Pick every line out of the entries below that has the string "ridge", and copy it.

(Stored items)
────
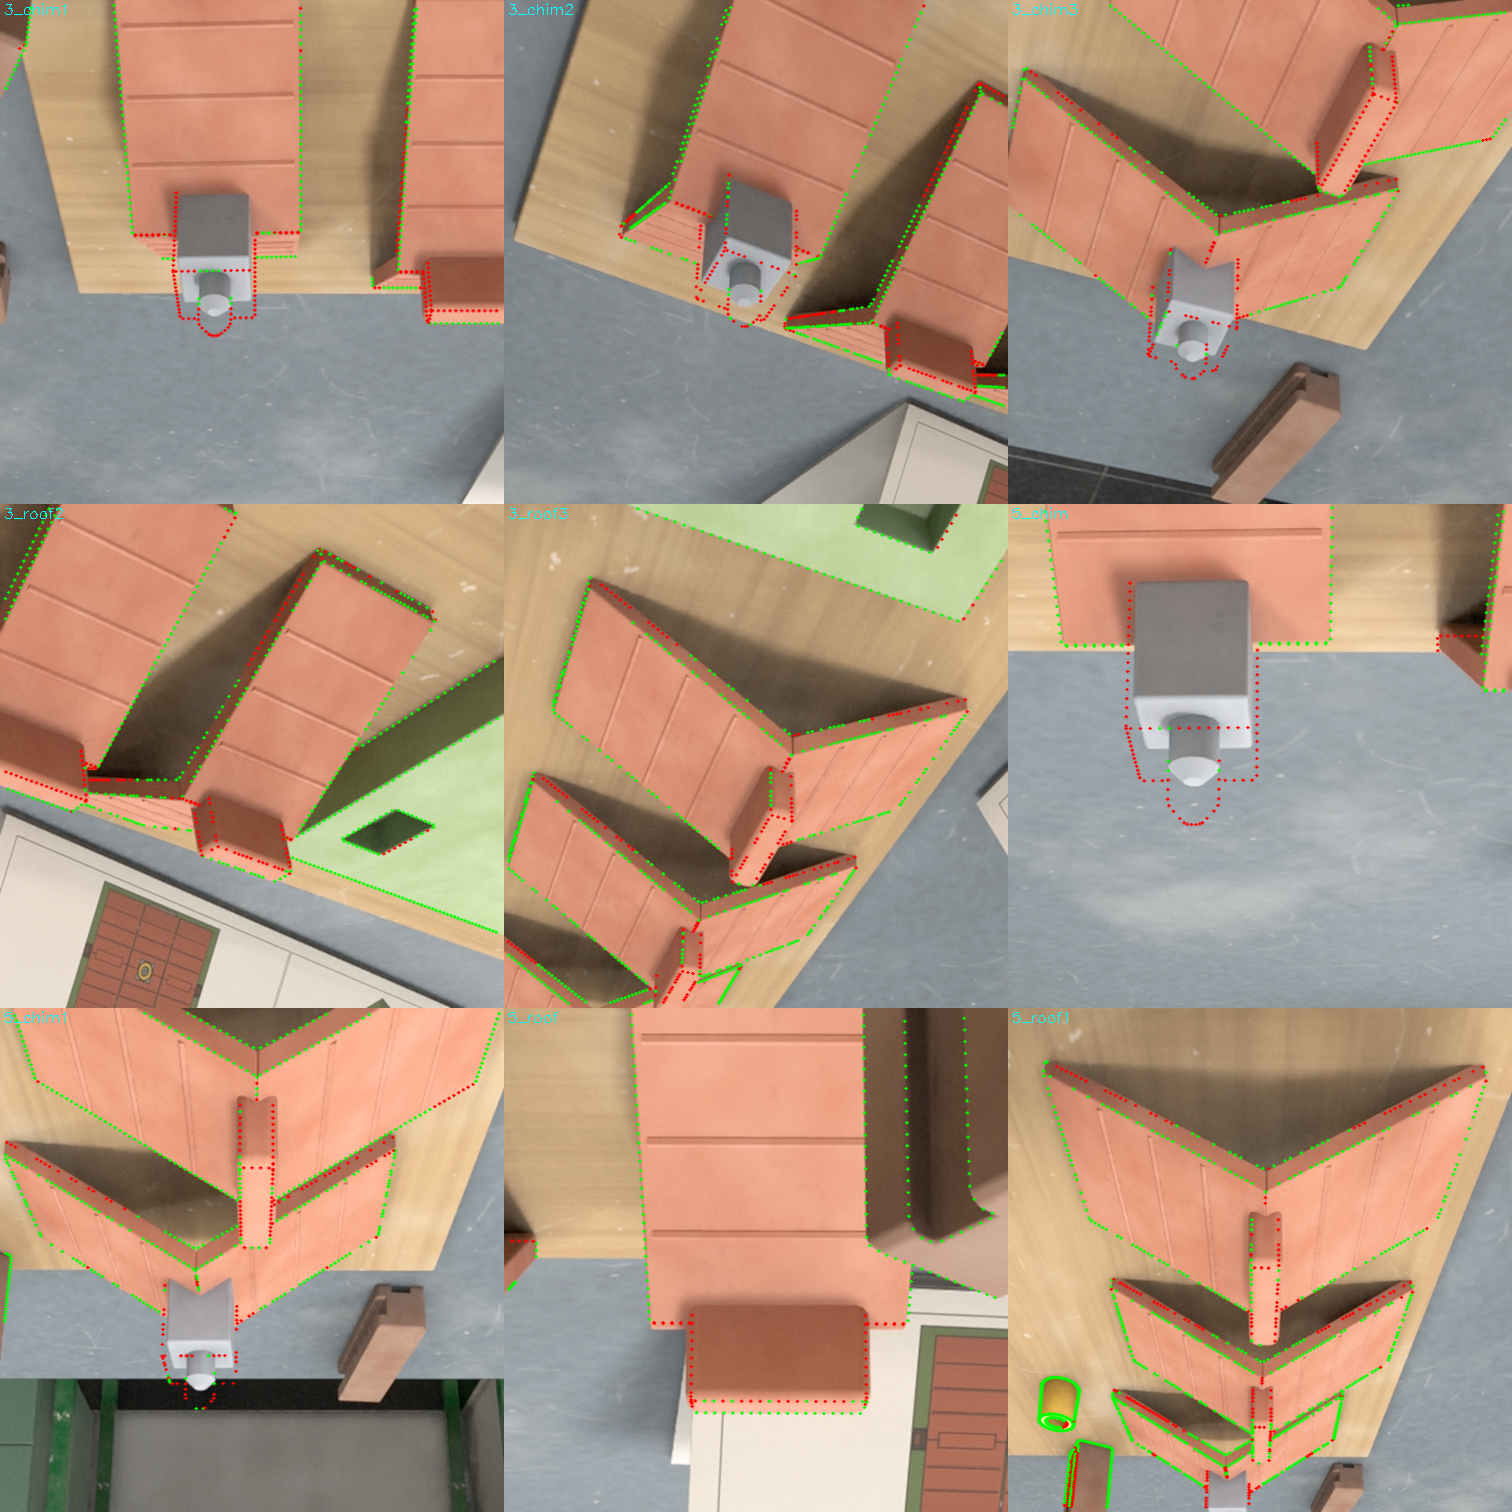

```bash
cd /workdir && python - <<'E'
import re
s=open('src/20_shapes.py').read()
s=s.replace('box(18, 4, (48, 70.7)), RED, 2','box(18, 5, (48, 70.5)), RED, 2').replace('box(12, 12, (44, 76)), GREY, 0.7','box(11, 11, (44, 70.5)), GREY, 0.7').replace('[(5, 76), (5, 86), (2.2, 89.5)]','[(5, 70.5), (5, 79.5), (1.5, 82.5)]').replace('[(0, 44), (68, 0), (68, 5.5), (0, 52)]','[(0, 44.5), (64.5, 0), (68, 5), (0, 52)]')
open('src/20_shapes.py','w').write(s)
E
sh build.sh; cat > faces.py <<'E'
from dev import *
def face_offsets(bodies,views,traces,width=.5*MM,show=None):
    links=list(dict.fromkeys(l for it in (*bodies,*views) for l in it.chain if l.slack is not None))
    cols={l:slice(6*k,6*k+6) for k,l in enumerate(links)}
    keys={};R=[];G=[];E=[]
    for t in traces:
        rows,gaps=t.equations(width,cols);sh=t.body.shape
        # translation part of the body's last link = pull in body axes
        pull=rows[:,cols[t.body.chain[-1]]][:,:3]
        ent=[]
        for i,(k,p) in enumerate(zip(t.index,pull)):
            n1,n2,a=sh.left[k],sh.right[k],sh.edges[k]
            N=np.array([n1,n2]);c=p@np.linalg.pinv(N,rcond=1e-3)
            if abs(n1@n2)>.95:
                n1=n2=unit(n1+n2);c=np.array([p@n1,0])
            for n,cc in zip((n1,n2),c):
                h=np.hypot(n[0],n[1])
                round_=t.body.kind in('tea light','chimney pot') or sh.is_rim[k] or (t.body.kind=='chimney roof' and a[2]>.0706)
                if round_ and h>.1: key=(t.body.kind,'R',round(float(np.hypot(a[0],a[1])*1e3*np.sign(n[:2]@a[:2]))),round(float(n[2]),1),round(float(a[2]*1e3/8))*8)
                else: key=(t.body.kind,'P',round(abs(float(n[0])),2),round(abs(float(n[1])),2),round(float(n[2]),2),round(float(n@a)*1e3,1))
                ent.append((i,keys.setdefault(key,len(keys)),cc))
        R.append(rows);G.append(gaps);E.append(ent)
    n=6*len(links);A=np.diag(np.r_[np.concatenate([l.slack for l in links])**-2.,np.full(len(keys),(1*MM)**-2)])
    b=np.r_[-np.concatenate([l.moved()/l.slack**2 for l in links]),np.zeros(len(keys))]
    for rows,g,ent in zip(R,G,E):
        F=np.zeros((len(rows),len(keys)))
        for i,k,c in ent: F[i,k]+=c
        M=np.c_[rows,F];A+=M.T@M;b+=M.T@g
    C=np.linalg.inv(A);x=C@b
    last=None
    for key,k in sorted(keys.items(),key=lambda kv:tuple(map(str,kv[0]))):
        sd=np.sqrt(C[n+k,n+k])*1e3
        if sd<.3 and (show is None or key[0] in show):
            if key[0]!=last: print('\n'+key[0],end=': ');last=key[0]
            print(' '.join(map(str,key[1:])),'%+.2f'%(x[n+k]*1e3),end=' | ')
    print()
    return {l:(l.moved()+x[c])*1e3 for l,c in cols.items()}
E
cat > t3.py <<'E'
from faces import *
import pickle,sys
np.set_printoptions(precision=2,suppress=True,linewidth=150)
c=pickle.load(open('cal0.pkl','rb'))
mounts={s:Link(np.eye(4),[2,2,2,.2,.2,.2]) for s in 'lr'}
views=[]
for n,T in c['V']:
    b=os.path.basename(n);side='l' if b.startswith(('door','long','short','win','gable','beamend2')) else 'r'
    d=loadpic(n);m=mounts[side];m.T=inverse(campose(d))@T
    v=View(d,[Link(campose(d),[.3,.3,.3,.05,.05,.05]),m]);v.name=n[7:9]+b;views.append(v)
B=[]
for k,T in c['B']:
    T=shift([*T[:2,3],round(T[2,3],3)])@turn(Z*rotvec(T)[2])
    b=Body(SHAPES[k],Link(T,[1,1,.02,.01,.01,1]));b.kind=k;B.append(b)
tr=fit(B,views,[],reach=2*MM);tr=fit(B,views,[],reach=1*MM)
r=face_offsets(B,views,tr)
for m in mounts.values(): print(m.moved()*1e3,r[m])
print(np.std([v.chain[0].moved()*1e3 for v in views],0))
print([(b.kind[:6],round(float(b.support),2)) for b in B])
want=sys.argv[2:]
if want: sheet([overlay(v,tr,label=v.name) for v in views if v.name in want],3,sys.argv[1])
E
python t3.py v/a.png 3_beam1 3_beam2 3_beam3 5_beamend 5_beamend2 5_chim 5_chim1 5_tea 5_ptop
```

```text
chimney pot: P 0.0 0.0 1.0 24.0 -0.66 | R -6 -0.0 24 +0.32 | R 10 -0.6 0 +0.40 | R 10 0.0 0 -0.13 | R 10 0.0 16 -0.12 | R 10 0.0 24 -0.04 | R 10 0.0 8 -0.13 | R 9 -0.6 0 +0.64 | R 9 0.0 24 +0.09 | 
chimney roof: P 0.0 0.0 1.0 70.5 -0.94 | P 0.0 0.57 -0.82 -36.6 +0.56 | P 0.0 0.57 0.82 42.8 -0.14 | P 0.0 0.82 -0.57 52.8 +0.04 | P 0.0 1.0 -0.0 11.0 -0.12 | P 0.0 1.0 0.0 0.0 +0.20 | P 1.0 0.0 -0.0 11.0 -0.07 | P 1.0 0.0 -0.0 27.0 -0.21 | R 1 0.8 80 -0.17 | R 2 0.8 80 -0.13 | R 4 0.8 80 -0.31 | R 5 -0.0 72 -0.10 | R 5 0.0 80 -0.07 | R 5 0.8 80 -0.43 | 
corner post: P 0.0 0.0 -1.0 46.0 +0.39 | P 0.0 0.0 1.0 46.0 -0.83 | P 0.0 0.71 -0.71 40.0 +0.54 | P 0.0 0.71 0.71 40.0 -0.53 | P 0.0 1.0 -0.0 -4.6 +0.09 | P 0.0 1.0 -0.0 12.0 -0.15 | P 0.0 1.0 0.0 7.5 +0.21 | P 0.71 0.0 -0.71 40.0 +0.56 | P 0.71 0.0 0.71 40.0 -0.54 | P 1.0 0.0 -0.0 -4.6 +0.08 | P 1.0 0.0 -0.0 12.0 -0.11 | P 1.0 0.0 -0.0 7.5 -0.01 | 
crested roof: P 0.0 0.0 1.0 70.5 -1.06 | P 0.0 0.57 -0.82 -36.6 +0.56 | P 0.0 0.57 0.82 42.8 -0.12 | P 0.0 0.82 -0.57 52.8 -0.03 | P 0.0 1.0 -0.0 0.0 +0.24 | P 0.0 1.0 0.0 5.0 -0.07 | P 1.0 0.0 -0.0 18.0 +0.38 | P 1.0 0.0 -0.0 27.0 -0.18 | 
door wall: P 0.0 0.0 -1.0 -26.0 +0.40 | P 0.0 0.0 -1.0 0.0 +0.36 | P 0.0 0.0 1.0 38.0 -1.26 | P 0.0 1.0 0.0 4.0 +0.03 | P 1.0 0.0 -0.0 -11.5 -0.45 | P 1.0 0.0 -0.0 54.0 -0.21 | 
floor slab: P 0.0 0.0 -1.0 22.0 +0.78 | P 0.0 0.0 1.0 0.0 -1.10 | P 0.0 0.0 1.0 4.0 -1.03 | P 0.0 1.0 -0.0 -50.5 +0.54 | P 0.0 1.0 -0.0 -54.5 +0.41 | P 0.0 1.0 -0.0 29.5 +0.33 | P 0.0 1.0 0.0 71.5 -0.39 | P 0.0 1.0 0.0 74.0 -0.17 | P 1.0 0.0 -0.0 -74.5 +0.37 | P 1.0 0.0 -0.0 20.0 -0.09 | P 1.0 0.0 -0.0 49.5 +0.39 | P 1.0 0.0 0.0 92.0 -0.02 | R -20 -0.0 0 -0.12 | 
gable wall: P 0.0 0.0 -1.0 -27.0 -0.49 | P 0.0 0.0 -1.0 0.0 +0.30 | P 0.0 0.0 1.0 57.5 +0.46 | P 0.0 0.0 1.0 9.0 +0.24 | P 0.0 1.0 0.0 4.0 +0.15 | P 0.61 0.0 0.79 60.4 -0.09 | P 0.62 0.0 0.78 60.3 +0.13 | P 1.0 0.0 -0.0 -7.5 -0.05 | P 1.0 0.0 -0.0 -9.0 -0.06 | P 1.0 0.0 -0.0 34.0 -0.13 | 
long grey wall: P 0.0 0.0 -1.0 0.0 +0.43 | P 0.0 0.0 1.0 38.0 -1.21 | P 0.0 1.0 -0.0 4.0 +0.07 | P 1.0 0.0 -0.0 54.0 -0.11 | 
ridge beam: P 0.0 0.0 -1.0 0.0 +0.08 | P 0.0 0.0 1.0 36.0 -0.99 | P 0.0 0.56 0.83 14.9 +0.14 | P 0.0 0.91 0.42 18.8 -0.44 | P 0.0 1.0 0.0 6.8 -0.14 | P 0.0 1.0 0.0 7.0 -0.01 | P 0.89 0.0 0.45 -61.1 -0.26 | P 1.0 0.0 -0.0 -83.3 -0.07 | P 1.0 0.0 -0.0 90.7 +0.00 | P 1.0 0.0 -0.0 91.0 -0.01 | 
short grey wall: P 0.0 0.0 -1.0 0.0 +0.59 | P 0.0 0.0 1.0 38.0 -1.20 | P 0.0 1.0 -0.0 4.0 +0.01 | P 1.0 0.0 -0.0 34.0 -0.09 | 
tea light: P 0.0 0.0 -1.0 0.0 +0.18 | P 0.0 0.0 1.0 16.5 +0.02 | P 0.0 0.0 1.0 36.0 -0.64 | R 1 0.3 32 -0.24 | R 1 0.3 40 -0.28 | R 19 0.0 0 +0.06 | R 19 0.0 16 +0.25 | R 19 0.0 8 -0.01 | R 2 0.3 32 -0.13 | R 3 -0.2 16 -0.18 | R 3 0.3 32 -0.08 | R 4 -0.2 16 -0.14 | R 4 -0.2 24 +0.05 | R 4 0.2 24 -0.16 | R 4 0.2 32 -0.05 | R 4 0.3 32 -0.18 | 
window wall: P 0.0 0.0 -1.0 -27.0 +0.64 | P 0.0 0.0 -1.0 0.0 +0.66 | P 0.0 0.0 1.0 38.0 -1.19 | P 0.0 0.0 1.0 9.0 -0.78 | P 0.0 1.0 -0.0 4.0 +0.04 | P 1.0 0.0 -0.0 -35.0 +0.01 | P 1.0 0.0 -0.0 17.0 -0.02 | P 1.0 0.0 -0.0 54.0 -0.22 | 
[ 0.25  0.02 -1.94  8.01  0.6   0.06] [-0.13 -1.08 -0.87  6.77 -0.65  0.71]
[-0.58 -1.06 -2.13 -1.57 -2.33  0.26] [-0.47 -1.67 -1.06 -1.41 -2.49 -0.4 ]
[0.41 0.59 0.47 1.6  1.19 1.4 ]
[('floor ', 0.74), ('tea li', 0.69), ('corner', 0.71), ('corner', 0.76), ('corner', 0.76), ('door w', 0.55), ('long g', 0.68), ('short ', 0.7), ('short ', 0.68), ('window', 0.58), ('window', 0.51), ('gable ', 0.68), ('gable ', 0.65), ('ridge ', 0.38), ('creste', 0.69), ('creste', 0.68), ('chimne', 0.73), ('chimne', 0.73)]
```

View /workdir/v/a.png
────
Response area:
ridge beam: P 0.0 0.0 -1.0 0.0 +0.08 | P 0.0 0.0 1.0 36.0 -0.99 | P 0.0 0.56 0.83 14.9 +0.14 | P 0.0 0.91 0.42 18.8 -0.44 | P 0.0 1.0 0.0 6.8 -0.14 | P 0.0 1.0 0.0 7.0 -0.01 | P 0.89 0.0 0.45 -61.1 -0.26 | P 1.0 0.0 -0.0 -83.3 -0.07 | P 1.0 0.0 -0.0 90.7 +0.00 | P 1.0 0.0 -0.0 91.0 -0.01 | 
[('floor ', 0.74), ('tea li', 0.69), ('corner', 0.71), ('corner', 0.76), ('corner', 0.76), ('door w', 0.55), ('long g', 0.68), ('short ', 0.7), ('short ', 0.68), ('window', 0.58), ('window', 0.51), ('gable ', 0.68), ('gable ', 0.65), ('ridge ', 0.38), ('creste', 0.69), ('creste', 0.68), ('chimne', 0.73), ('chimne', 0.73)]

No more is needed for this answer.